- Born: Zaire, now the Democratic Republic of the Congo
- Occupation: Politician

= Jean-Claude Muyambo Kyassa =

Congolese politician

Jean-Claude Muyambo Kyassa (born 26 October 1965) is a Congolese politician and the national chairman of the Solidarity for Democracy and Development (SCODE) political party.

Before becoming a minister, he was a staff member of the Lubumbashi Bar for 3 years and was replaced by Cyrille Ngoy Kyobe.

== Background ==

=== Early life ===
Kyassa was born 26 October 1965 in Kolwezi.

=== Political career ===
On 5 February 2007, Kyassa was appointed as the Minister of Humanitarian Affairs of the Democratic Republic of the Congo, under Antoine Gizenga Government that ran from 25 November 2007 under the leadership of Prime Minister Antoine Gizenga. Kyassa is the member of Unified Lumumbist Party (ULP). It was reported that Kyassa would leave the Sacred Union, which supports President Félix Tshisekedi.
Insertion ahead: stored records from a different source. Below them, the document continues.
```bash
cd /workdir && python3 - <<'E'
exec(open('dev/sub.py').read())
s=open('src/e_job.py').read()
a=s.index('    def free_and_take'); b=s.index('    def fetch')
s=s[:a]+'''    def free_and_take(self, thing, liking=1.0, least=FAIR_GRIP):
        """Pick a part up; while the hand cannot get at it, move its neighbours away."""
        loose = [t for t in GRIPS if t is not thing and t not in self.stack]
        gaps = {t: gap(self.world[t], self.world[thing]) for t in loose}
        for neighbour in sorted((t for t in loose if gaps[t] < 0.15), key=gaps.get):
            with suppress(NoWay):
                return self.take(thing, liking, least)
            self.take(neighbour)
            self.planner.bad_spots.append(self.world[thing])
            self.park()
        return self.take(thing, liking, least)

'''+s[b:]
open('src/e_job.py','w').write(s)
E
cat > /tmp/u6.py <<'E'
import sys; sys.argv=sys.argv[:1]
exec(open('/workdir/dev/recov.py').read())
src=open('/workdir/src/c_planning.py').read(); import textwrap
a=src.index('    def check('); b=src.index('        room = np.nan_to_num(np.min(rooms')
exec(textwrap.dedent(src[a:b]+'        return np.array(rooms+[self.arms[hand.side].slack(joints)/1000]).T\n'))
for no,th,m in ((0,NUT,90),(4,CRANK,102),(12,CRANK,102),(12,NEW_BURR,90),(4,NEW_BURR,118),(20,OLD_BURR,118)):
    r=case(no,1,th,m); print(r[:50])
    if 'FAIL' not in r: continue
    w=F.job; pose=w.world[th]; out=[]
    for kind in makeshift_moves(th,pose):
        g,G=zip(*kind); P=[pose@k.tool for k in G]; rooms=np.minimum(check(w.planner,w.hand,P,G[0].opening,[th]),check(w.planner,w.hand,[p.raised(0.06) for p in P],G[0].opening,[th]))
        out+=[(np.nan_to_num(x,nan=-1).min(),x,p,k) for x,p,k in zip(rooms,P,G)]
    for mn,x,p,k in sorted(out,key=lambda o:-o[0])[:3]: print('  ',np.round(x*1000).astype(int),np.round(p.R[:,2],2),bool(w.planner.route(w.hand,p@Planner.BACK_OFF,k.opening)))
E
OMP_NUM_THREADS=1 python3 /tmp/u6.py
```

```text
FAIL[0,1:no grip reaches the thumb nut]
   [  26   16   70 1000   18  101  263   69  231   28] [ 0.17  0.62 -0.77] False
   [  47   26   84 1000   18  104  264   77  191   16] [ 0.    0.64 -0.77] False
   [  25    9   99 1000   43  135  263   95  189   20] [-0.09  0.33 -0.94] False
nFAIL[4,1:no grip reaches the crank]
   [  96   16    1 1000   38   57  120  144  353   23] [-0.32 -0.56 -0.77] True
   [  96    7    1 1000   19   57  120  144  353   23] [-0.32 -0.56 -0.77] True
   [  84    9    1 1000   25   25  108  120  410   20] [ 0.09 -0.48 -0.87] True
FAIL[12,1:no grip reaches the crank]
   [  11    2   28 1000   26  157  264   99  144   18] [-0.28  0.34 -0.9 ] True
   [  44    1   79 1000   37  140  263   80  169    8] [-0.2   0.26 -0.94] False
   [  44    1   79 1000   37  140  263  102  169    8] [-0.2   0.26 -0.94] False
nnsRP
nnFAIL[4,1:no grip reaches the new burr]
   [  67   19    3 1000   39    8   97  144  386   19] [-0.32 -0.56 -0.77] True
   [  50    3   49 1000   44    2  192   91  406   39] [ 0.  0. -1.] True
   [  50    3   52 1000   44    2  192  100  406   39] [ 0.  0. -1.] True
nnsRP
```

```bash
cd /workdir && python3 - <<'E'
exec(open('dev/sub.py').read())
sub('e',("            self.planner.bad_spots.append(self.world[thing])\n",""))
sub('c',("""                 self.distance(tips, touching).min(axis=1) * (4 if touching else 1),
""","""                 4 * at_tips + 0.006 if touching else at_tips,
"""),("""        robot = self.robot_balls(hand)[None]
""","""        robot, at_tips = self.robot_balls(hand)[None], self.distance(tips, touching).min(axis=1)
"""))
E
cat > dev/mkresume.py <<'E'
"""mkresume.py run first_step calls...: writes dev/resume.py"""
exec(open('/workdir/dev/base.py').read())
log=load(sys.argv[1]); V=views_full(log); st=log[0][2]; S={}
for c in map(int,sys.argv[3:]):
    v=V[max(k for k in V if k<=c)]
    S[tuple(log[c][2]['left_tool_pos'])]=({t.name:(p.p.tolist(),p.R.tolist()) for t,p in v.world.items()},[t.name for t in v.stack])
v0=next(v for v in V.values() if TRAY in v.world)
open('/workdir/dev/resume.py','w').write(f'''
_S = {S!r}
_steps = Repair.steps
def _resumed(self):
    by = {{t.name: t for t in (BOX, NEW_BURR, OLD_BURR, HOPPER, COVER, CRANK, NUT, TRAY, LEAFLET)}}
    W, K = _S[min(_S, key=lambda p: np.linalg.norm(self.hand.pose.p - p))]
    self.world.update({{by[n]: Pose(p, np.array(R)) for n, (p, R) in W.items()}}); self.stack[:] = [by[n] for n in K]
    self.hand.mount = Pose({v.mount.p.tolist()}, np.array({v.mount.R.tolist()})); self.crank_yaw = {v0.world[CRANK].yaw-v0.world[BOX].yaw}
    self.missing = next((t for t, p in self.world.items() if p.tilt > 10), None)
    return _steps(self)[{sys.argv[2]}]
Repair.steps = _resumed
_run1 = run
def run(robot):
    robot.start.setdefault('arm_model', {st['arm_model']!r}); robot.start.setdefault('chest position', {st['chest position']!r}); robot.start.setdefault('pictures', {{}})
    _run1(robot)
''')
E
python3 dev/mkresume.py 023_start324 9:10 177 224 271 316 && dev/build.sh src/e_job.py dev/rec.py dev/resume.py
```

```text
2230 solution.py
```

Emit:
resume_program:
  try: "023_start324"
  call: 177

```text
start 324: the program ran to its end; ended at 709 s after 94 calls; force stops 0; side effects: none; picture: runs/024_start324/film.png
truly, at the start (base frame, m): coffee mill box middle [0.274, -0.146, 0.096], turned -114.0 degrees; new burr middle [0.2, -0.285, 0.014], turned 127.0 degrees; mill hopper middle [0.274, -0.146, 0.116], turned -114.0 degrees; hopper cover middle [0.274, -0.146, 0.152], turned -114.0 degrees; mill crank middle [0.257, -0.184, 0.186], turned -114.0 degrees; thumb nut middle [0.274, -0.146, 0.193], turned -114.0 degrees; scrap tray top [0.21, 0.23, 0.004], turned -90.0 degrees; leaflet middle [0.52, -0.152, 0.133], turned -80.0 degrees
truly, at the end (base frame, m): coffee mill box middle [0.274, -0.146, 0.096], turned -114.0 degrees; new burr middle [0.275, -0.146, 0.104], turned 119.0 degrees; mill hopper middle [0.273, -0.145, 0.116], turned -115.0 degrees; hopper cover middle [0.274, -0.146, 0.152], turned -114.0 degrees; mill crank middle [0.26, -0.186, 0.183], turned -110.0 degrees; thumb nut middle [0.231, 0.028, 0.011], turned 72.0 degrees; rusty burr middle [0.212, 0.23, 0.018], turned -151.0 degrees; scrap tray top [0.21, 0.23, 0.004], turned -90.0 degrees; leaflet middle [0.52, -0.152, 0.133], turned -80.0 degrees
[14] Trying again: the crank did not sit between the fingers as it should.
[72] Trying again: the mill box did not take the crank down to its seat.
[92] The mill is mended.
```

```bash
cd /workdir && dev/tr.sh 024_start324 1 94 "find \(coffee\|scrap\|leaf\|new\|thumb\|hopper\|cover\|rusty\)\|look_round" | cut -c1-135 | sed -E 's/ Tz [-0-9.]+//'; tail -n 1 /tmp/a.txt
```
Kyassa owns a 400 ha wildlife park called Muyambo Park3, a television station and a radio station, Radio Télévision Lubumbashi Jua (RTLJ) which broadcasts in Lubumbashi in Upper Katanga Province and surrounding areas on 89.3 MHz and television on 495.25 UHF.

In January 2023, Kyassa announced his candidacy for the presidential election that was scheduled for 2023.